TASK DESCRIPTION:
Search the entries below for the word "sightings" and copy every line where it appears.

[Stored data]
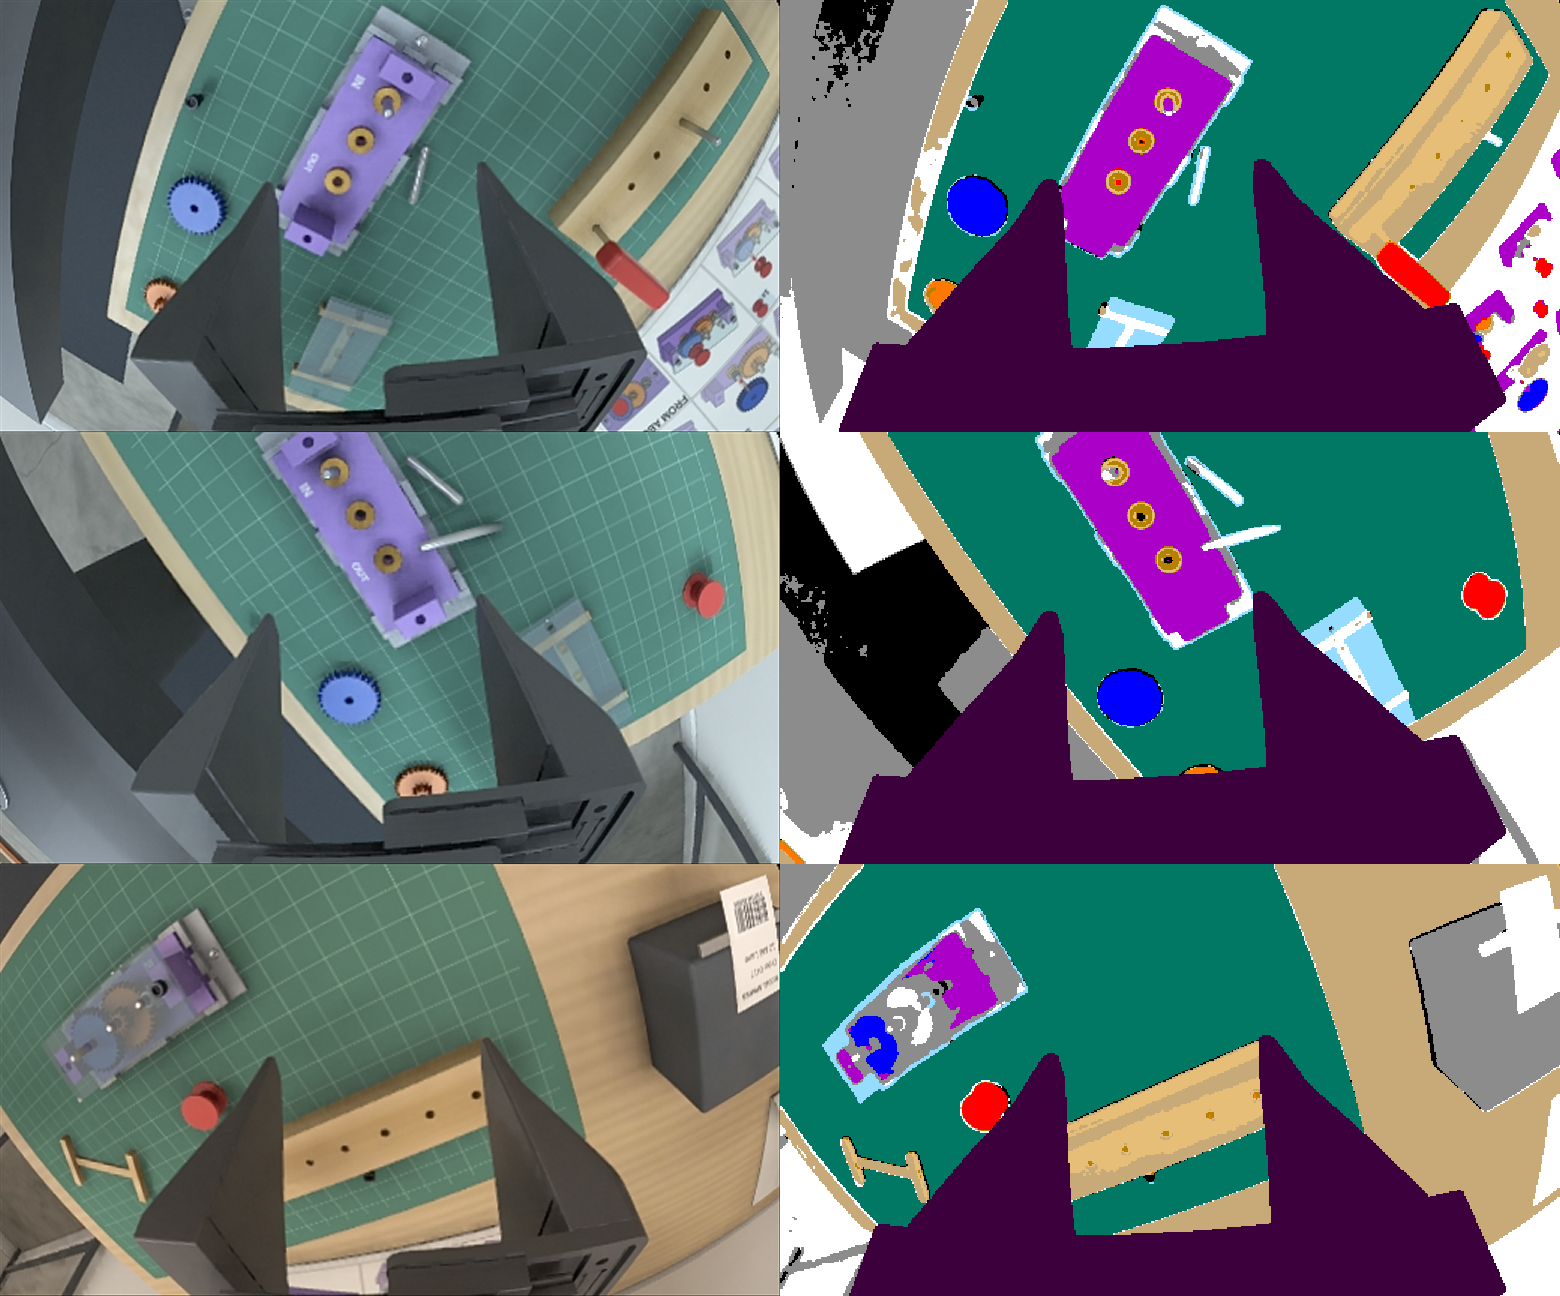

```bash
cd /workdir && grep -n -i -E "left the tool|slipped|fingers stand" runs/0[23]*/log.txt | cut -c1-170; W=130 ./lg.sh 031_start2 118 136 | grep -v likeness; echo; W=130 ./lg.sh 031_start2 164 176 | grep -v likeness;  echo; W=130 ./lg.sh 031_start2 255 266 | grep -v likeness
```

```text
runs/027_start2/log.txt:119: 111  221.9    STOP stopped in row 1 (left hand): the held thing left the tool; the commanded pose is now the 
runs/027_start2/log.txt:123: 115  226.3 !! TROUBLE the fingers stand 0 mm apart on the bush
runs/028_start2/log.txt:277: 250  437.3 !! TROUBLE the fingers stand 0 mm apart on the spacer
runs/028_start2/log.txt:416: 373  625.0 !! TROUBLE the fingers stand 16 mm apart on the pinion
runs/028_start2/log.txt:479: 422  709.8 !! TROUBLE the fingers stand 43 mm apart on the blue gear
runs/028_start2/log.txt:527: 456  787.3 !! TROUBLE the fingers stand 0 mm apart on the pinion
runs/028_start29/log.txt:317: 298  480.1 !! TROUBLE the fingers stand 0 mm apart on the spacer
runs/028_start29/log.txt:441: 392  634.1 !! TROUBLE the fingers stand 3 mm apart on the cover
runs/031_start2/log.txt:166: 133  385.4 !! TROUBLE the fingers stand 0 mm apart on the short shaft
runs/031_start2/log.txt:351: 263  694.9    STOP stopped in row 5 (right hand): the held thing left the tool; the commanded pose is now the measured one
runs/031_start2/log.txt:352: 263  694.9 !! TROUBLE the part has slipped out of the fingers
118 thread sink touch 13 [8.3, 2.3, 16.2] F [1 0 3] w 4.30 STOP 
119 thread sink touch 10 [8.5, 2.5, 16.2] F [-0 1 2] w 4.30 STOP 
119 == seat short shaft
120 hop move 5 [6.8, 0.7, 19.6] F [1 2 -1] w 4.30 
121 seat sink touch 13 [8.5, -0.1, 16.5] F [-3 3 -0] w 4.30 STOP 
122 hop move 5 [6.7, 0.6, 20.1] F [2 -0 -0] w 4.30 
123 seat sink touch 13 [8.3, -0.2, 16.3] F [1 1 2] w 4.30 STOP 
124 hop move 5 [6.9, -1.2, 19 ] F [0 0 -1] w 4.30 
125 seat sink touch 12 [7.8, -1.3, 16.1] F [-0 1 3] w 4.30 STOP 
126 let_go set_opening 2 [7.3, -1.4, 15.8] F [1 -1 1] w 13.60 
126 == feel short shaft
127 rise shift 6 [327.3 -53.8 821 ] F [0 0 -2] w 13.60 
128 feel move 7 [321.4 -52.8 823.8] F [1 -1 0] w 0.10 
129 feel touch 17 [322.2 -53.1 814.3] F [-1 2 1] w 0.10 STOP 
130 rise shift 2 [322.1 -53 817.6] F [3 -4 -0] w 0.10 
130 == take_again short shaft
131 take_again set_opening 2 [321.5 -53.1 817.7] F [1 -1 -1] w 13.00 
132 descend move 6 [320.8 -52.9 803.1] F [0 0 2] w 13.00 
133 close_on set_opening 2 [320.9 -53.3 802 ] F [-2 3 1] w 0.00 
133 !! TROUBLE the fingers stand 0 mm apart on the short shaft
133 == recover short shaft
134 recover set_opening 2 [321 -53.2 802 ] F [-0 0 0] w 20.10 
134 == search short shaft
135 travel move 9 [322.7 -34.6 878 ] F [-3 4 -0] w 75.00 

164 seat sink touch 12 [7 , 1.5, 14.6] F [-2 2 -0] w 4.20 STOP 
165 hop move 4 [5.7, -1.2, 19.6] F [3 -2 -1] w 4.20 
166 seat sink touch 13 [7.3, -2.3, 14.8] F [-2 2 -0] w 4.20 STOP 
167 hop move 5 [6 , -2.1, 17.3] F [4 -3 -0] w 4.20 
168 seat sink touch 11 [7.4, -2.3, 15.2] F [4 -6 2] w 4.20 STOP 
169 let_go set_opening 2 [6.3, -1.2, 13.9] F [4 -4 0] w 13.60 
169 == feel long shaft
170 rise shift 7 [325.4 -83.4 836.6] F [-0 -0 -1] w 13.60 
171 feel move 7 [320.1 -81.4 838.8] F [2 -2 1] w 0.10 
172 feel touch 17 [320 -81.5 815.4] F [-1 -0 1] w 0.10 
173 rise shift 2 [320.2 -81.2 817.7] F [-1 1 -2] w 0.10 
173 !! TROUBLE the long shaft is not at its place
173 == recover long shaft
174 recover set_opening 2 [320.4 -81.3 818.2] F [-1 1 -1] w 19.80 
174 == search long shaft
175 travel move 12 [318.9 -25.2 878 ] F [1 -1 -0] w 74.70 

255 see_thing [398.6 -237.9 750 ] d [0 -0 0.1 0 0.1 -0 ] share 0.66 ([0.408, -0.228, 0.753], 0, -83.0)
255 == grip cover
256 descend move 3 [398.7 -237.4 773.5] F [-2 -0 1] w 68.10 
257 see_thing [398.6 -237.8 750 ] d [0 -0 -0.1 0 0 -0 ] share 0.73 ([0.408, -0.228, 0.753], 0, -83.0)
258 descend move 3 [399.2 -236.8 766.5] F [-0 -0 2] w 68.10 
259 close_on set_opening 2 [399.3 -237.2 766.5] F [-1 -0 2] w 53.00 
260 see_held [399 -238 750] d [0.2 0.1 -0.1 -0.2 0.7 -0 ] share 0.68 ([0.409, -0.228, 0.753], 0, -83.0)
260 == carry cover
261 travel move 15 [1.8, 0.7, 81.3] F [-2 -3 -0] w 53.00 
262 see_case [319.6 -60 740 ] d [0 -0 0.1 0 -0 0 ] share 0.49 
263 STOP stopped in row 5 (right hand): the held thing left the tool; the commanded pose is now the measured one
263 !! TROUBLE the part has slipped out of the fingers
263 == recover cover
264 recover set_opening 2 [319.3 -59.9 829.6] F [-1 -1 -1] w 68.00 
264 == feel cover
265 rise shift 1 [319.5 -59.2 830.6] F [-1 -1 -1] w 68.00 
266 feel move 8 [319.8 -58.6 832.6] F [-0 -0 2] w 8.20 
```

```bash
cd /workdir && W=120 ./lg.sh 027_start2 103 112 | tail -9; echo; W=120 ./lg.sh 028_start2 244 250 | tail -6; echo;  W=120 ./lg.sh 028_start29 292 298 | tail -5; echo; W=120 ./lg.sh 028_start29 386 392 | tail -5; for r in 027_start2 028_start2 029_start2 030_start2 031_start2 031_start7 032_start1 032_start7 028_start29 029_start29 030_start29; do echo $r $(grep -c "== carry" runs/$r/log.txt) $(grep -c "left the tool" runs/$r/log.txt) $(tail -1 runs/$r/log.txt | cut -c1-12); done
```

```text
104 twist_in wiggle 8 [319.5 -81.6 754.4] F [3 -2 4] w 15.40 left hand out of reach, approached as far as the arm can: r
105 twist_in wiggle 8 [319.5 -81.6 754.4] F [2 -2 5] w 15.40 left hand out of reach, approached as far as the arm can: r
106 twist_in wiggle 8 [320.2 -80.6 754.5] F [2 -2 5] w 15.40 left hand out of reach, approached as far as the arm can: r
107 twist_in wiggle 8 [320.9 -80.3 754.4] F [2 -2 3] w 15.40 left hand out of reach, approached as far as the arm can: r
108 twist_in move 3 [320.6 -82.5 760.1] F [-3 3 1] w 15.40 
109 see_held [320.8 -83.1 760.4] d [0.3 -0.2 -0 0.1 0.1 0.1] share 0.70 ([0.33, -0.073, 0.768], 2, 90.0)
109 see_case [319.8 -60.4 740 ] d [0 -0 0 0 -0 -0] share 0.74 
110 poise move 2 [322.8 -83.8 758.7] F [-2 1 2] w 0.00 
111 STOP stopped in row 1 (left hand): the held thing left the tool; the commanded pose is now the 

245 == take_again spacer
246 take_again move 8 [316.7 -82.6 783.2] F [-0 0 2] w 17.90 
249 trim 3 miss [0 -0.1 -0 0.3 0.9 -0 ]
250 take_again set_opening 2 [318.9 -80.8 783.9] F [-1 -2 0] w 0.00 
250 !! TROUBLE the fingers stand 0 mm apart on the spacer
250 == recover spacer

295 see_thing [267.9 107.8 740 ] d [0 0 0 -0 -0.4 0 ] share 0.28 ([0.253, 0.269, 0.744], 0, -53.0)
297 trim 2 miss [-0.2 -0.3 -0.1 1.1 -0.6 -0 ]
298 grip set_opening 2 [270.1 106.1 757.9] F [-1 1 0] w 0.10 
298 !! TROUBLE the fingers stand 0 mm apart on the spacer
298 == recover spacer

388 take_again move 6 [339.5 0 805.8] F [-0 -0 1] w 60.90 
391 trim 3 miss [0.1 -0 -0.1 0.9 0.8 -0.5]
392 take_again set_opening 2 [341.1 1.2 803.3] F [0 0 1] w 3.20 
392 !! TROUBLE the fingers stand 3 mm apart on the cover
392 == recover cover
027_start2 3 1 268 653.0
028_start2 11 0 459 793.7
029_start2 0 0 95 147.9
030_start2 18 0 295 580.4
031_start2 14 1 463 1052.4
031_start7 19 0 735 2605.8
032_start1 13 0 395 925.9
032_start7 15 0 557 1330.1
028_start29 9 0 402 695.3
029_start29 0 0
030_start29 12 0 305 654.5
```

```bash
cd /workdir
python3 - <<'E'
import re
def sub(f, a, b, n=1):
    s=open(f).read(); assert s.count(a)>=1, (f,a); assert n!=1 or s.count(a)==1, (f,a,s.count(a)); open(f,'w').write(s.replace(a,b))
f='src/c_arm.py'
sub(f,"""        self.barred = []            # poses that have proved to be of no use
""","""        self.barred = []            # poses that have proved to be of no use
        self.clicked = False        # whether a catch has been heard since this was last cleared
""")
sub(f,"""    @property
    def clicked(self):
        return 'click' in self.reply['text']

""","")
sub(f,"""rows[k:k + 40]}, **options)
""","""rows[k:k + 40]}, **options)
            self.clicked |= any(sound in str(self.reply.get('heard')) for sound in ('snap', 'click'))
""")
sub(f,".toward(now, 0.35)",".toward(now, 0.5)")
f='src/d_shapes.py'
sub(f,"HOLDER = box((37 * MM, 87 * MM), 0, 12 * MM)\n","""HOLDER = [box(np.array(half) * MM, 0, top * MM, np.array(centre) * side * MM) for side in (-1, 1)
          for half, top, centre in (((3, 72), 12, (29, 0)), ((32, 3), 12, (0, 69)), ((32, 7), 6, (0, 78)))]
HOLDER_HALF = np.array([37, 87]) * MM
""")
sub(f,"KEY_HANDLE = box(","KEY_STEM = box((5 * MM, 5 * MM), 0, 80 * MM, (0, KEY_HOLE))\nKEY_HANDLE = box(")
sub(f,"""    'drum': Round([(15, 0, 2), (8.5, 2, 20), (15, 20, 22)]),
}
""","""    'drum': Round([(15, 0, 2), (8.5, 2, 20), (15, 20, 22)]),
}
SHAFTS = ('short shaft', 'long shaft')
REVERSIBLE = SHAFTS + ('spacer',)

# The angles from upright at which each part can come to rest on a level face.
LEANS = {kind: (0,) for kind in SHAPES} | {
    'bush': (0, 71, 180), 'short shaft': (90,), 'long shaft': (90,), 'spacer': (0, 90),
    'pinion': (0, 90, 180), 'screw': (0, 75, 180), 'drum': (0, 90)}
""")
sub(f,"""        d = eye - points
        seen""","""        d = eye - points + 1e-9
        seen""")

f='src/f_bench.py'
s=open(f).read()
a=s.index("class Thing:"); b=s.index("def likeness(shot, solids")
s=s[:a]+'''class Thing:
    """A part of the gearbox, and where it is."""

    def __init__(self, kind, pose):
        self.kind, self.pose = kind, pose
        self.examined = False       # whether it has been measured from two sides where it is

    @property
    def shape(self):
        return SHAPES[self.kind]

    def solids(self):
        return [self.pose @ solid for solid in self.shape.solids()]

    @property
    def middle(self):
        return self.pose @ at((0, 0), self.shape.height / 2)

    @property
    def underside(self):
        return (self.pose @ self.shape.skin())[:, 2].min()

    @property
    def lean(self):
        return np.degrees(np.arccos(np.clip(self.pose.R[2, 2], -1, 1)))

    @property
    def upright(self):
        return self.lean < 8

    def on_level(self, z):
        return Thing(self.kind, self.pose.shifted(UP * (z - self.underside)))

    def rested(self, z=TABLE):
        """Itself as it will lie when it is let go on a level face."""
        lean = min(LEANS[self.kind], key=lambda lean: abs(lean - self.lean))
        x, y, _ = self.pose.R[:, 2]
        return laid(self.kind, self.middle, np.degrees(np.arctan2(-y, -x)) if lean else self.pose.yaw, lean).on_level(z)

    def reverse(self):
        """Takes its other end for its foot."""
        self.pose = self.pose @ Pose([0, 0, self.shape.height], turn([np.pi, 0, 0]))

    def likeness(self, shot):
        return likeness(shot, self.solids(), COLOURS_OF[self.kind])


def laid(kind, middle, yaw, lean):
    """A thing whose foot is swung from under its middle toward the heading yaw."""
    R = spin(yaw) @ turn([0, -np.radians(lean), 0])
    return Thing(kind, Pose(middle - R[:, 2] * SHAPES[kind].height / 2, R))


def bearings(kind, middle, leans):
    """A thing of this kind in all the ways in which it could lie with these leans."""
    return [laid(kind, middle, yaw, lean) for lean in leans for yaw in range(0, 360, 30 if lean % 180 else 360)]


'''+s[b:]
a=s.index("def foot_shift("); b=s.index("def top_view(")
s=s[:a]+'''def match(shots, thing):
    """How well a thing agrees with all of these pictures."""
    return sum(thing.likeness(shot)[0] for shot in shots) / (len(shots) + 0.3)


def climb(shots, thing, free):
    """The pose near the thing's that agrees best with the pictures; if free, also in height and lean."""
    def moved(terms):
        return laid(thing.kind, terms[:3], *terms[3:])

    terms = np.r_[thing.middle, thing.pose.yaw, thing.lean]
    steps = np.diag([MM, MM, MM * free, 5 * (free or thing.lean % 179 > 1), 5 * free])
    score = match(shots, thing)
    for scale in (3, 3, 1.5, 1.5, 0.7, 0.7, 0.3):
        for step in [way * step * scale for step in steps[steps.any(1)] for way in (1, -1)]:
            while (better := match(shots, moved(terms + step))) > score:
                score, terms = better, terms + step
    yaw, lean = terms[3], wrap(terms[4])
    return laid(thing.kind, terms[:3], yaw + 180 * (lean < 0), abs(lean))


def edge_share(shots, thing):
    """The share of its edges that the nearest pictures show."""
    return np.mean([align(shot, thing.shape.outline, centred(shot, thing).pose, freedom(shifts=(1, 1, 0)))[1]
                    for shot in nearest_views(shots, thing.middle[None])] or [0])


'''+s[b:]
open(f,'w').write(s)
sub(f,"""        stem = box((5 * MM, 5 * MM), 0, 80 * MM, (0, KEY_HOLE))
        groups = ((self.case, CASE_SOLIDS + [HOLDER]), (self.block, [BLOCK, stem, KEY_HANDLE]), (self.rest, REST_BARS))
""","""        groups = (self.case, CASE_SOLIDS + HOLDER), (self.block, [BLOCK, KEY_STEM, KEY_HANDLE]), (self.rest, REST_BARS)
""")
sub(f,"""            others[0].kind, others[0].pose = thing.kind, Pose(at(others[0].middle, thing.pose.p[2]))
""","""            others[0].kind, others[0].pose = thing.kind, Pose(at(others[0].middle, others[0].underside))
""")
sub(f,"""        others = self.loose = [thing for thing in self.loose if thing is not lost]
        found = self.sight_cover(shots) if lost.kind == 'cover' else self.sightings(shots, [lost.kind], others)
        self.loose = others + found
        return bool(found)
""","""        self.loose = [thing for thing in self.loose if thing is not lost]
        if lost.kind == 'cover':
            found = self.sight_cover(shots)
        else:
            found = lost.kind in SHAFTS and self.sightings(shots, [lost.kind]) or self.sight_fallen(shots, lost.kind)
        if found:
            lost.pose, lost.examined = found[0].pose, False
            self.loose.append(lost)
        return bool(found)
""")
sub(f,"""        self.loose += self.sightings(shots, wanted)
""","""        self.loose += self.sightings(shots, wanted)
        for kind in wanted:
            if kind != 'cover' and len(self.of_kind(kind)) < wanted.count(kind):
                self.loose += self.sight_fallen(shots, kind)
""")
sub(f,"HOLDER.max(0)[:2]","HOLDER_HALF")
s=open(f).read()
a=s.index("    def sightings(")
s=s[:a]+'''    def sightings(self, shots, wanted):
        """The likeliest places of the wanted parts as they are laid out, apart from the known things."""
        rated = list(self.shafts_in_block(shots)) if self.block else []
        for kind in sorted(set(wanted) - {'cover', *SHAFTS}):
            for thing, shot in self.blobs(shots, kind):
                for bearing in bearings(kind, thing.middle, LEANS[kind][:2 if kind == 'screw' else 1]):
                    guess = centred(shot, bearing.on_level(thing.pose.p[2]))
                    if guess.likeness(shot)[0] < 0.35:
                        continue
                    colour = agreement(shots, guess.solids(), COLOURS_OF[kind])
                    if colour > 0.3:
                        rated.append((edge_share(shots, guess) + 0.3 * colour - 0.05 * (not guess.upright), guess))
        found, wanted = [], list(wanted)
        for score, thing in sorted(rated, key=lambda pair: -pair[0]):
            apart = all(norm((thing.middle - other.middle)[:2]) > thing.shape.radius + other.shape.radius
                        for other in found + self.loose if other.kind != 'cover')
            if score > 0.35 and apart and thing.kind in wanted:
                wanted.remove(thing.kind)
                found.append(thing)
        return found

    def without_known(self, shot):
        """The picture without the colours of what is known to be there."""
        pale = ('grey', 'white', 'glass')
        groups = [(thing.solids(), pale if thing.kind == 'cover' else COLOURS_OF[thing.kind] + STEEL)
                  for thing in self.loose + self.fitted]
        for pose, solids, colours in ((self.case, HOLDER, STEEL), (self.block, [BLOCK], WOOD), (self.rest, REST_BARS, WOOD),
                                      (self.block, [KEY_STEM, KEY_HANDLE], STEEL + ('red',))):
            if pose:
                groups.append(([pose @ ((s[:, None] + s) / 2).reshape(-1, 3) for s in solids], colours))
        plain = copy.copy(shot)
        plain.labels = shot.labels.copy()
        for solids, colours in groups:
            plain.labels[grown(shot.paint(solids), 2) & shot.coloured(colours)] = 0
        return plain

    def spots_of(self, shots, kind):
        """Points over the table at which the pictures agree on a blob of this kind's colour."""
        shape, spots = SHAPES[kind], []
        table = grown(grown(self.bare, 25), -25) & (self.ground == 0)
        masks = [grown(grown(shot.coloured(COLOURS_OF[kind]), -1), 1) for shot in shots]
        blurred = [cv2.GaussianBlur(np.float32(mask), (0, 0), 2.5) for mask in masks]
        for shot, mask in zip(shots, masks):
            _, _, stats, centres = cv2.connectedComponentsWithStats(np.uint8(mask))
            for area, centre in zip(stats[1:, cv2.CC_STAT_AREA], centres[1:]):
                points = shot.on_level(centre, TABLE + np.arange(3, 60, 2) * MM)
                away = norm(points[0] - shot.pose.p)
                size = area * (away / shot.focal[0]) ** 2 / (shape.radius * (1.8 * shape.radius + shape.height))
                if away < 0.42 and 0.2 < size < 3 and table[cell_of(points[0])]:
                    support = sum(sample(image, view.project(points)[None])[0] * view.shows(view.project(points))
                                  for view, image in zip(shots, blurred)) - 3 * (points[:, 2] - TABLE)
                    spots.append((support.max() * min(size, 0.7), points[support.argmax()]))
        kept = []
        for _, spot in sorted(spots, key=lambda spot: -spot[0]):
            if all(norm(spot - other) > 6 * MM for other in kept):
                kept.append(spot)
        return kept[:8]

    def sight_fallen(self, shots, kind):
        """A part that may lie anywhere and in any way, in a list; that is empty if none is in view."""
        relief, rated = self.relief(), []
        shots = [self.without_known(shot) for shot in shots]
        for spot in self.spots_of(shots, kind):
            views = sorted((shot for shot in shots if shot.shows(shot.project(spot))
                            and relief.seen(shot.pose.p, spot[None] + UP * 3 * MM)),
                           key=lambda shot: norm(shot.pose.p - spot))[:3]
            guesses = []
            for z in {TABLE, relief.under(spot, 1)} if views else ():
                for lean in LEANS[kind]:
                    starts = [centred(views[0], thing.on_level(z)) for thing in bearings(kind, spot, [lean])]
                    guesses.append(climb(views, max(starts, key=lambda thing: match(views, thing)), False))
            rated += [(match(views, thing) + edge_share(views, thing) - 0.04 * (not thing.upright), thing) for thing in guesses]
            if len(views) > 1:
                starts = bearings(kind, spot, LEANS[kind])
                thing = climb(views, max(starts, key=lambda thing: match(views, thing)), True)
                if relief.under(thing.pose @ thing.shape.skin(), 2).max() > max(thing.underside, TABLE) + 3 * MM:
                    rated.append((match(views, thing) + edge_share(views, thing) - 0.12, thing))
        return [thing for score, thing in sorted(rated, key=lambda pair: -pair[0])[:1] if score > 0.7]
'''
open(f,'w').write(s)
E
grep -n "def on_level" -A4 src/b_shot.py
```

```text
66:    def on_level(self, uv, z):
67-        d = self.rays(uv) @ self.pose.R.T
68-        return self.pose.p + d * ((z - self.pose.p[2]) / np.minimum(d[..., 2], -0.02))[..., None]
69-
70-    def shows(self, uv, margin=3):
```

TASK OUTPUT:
        found = self.sight_cover(shots) if lost.kind == 'cover' else self.sightings(shots, [lost.kind], others)
            found = lost.kind in SHAFTS and self.sightings(shots, [lost.kind]) or self.sight_fallen(shots, lost.kind)
sub(f,"""        self.loose += self.sightings(shots, wanted)
""","""        self.loose += self.sightings(shots, wanted)
a=s.index("    def sightings(")
s=s[:a]+'''    def sightings(self, shots, wanted):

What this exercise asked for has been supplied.